On expiry or refusal to renew, the organisation immediately loses the right to receive or handle foreign funds.

During suspension (prior to cancellation), the Bill tightens restrictions, requiring NGOs to:

“…not alienate, encumber or otherwise deal with any asset created out of the foreign contribution, except with the prior approval of the Central Government.”

This prevents NGOs from disposing of or transferring assets while an inquiry or suspension is in effect.

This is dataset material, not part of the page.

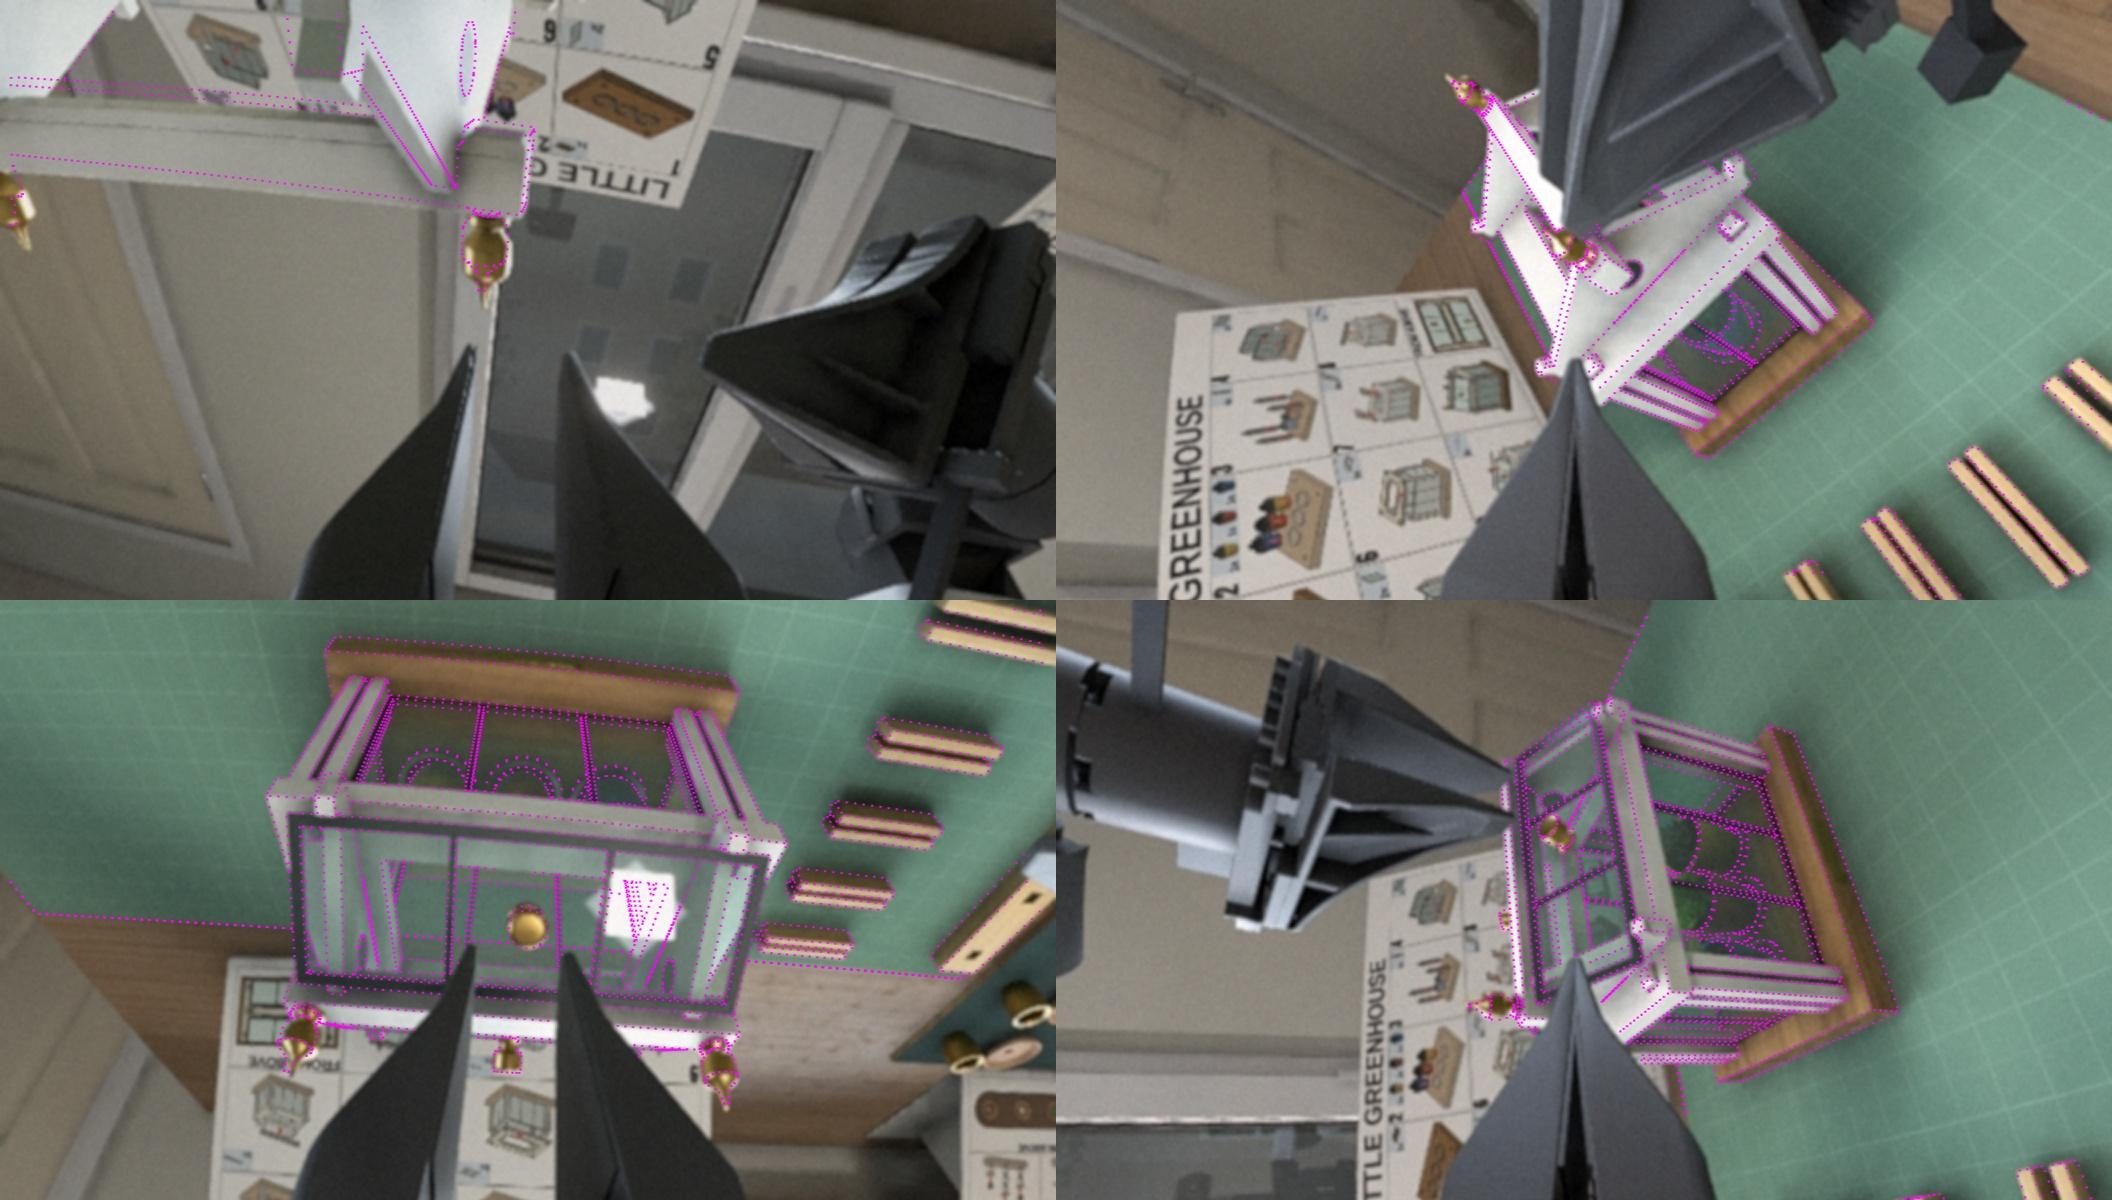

4) Lower punishment, wider accountability: The Bill reduces the maximum prison term for violations but expands individual accountability.

Penalties are softened to:

“…shall be punished with imprisonment for a term which may extend to one year, or with fine, or with both.”

This is a reduction from the current maximum penalty of five years.

At the same time, the Bill broadens liability by holding office-bearers personally responsible.

“Every key functionary…shall be deemed to be guilty of the offence…”

Thus, directors, trustees, partners and other officials can be prosecuted personally unless they can demonstrate lack of knowledge or that they exercised due diligence. In short, penalties are lighter but responsibility is placed directly on those who run the organisation.

Rationale for the amendments:

The Bill’s Statement of Objects and Reasons explains the need for change as arising from “…multiplicity of investigations, inconsistency in penalties, absence of timelines for utilisation, lack of express provision for cessation of registration, and ambiguity regarding treatment of assets during suspension have resulted in implementation challenges.”